Sunday, January 22, 2012

Feria de las Flores y Café.......

Earlier this week we hit the road at 6 am with friends, for a five hour trek to the mountain town of Boquete.  We took this boring ride to the other side of Panamá in search of the annual Feria de las Flores y Café (flower and coffee fair).  Due to it's cooler temperatures, Boquete has become a favorite for tons of expats looking for a retirement haven.  Unlike the rest of Panamá, temperatures in Boquete range from 60 at night to 82 in the day, eliminating the need for air conditioner's or heaters.  But for these wimpy south Texans, we froze our butts off at night.  I slept in winter pajamas under a heavy down comforter that the hotel provided, snuggled up next to Clyde for warmth.  This was not the Panamá that I came to know and love, and I couldn't wait to get back to the warm side of the country.

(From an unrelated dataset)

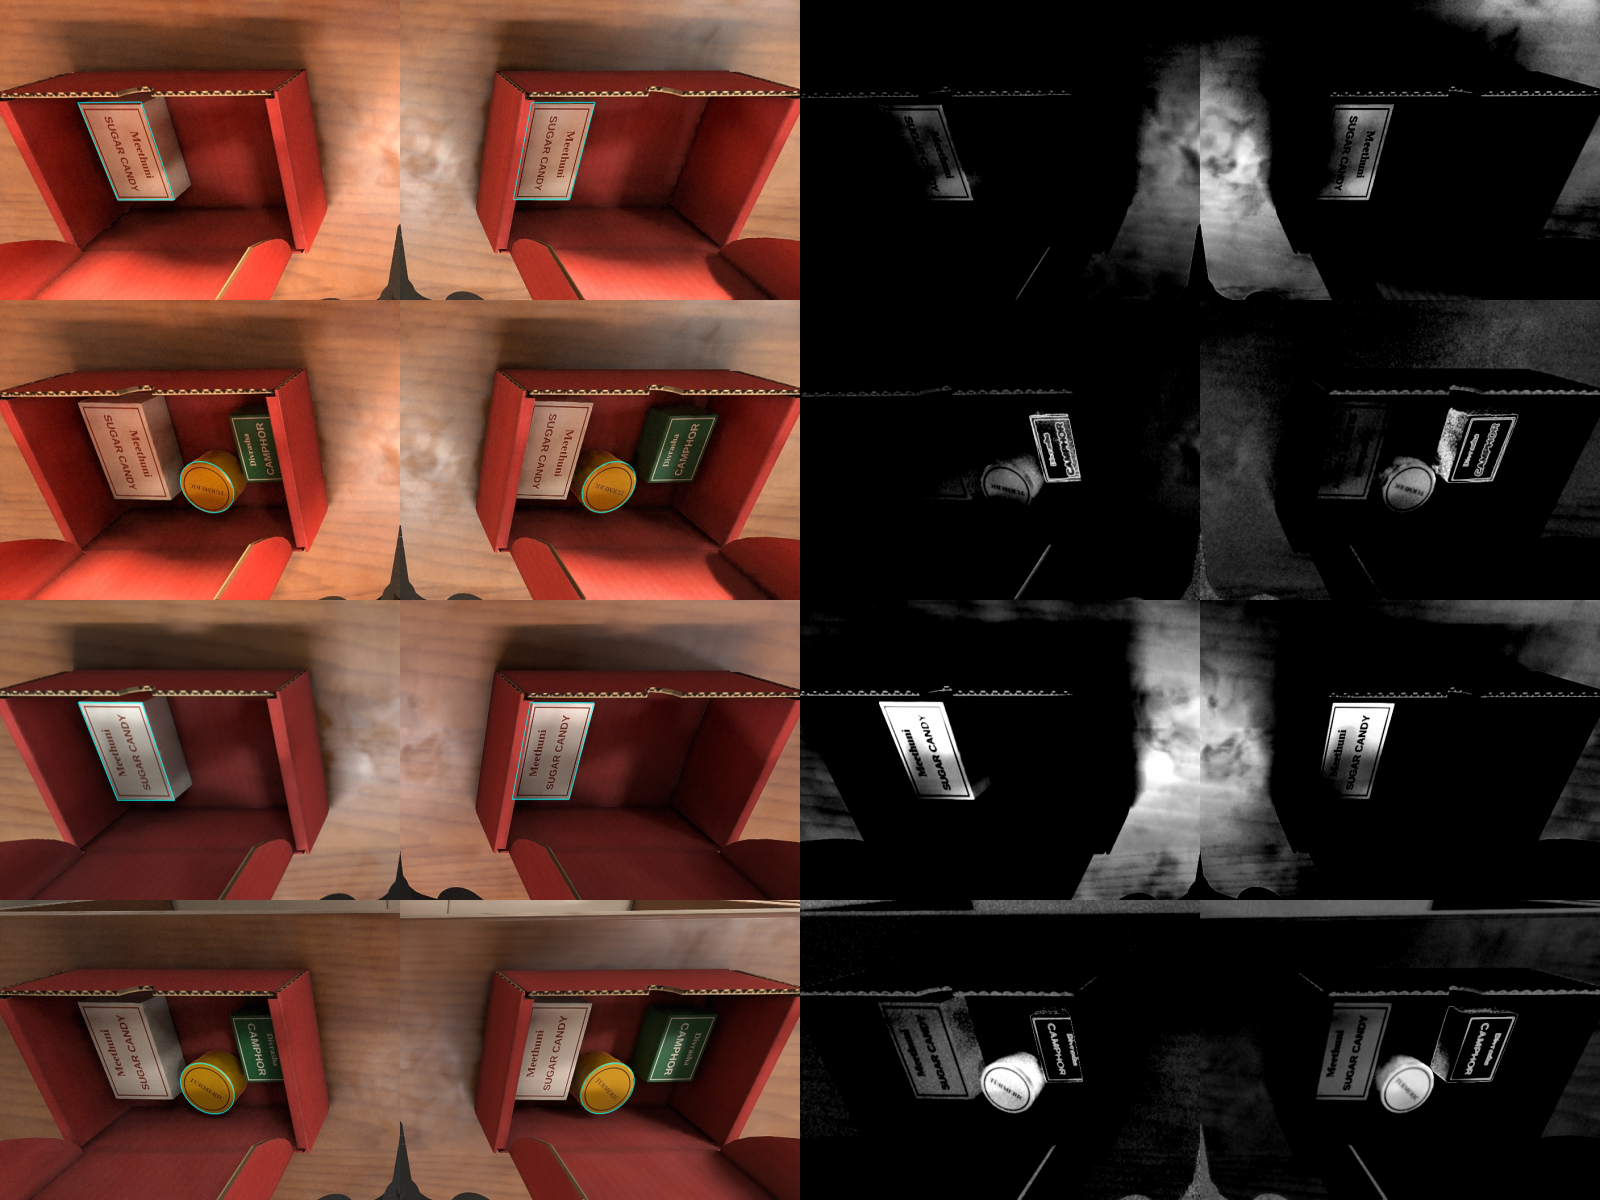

The fair offered an array of beautiful flowers surrounded by vendors selling coffee and other touristy items.  Along with indigenous art, baskets, tapestries, molas, shoes, masks and pottery was a large assortment of knitted hats, scarves and sweaters for this frigid weather.  As the night progressed and the clouds rolled in, the winds howled and a few sprinkles fell over us causing a chill.  Our chilly group headed back to the hotel where we played a game of Mexican Train Dominoes, had a few drinks and laughed the night away.


The next day after a tour of Cafe Ruiz Coffee Farm (in another blog) we went looking for the Caldera Hot Springs. The word "caldera" means boiling pot and hot springs exist in this area due to volcanic activity.  We followed the tiny signs, put the vehicles in four wheel drive and slowly crawled over some extremely, rough, rocky terrain that led to an even worse road conditions.  Thinking we'd have to get out and walk, we talked to a few local kids who said the path was very difficult so we turned back. In writing this blog I researched the springs only to find they're on a private farm, hidden away in the jungle and are not easy to get to. Clyde and I tried to find them last year on our first trip to Panamá but gave up since the road is nearly impassable. But on this trip we did stumble on some pre-Hispanic Indian 'petroglyphs' or rock paintings on a rock in the middle of a field.

Many North Americans are fascinated with the Boquete area and think it's the perfect place to retire.  For us it's too cold, too expensive, too Americanized, and too far away from Panama City for our liking.  But isn't it wonderful that there's something in Panamá for everyone! Beaches, mountains, big city living, hot and cool climates along with something for every budget.  We've come to realize that every retiree comes here with a different ideal, and a different situation. Some have a monthly pension or social security to live on. Other's have a lump sum of money in the bank from the sale of a house back in the states.  Whether you have a budget of $500,000 or $50,000, want to live in a gated community or in a local village, there's something for everyone here in Panamá.  Come explore this beautiful country, bring an open mind and lots of patience and perhaps you too will fall in love.   We fell in love with the country, the people and each other all over again as we made a new life in Panamá, here along the gringo trail.